Mais do que isso, há um período muito bom para ser estudado que desgraçadamente foi deixado para trás, o laboratório de experiências: A década de 20 na União Soviética, onde se chegou mais perto de uma sociedade democrática na Rússia, com suas experiências "mais ou menos" bem sucedidas no campo de planejamento econômico na agricultura e na economia: a NEP.
Sim, parece desenterrar um cadáver, mas a NEP pode ser a resposta para os nossos problemas econômicos hoje, a teoria esbouçada por Bukharin e Rykov responde aos anseios de construir uma sociedade que haja ao mesmo tempo desenvolvimento econômico com a manutenção da seguridade social, com o firme controle do Estado em empreendimentos de significância estratégica, e a manutenção do livre mercado num aspecto de pequena e média propriedade. Os soviéticos têm muito a nos ensinar ainda.

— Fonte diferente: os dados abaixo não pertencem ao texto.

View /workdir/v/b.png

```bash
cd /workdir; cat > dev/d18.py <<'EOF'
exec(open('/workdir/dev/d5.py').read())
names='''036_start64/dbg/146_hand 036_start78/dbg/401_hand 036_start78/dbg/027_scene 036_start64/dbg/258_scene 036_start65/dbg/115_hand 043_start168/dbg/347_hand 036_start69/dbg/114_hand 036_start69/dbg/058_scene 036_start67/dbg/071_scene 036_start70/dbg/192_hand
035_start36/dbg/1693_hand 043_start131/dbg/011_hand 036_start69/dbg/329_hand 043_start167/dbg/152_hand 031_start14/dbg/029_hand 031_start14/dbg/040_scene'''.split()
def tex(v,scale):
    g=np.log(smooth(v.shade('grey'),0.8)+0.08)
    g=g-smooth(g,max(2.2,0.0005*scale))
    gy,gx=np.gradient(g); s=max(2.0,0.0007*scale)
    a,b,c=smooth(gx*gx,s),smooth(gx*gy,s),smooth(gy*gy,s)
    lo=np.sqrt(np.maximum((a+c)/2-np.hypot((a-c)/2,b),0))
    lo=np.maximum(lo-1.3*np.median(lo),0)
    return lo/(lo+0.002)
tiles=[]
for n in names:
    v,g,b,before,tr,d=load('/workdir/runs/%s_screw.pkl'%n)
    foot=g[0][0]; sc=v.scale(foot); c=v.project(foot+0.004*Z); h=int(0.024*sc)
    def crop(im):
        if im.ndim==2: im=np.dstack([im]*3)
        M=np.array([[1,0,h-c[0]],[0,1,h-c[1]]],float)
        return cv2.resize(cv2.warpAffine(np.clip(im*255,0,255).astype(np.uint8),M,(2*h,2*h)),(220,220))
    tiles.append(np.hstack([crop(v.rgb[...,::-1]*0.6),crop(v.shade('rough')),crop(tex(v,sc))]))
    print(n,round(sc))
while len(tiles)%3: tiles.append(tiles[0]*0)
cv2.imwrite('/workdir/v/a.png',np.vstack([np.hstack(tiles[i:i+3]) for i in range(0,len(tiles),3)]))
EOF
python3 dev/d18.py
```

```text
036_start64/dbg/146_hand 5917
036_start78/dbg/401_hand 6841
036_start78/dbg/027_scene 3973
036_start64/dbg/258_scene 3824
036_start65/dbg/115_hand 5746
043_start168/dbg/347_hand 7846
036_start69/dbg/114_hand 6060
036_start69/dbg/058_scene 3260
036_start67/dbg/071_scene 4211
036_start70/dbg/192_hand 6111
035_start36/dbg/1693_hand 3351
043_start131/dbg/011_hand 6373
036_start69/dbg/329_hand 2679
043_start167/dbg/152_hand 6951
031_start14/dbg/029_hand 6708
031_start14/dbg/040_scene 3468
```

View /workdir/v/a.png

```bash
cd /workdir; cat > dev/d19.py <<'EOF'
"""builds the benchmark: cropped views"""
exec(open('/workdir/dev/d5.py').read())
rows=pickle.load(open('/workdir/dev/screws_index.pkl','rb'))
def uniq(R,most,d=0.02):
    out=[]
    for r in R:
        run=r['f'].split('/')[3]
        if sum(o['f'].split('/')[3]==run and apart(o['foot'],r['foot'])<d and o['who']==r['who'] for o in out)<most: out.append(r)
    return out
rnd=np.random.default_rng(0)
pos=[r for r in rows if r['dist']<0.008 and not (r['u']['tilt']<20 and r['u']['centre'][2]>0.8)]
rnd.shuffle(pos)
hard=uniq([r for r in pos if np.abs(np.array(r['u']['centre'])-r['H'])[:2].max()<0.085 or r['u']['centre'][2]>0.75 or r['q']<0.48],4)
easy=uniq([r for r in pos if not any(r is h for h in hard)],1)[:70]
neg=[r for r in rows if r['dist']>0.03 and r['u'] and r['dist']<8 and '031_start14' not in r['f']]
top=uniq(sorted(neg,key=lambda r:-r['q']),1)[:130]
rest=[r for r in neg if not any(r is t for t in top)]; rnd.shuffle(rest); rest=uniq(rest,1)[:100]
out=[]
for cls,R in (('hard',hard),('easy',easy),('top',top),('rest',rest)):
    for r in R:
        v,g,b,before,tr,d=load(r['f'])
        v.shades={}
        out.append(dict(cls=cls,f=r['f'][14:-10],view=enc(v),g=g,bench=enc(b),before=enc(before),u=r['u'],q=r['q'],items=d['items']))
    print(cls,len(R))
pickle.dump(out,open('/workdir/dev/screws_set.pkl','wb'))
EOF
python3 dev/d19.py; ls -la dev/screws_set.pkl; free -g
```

O espírito de Lenin pode ter desaparecido, mas os ensinamentos dos soviéticos nem tanto. Eles têm muito a ensinar na sua sombra do passado e hoje, quase vinte e três anos desde a irresponsabilidade de Gorbachiov e Yeltsin, o mundo e sobretudo os intelectuais de esquerda podem olhar tudo com outros olhos.
O suspiro da esquerda é poder olhar seu passado agora criticamente e poder reconstruir seu futuro de maneira tecnicamente autossustentável. Esse é o legado da União Soviética que não podemos deixar desaparecer: aprender com nossos erros e seguir em frente.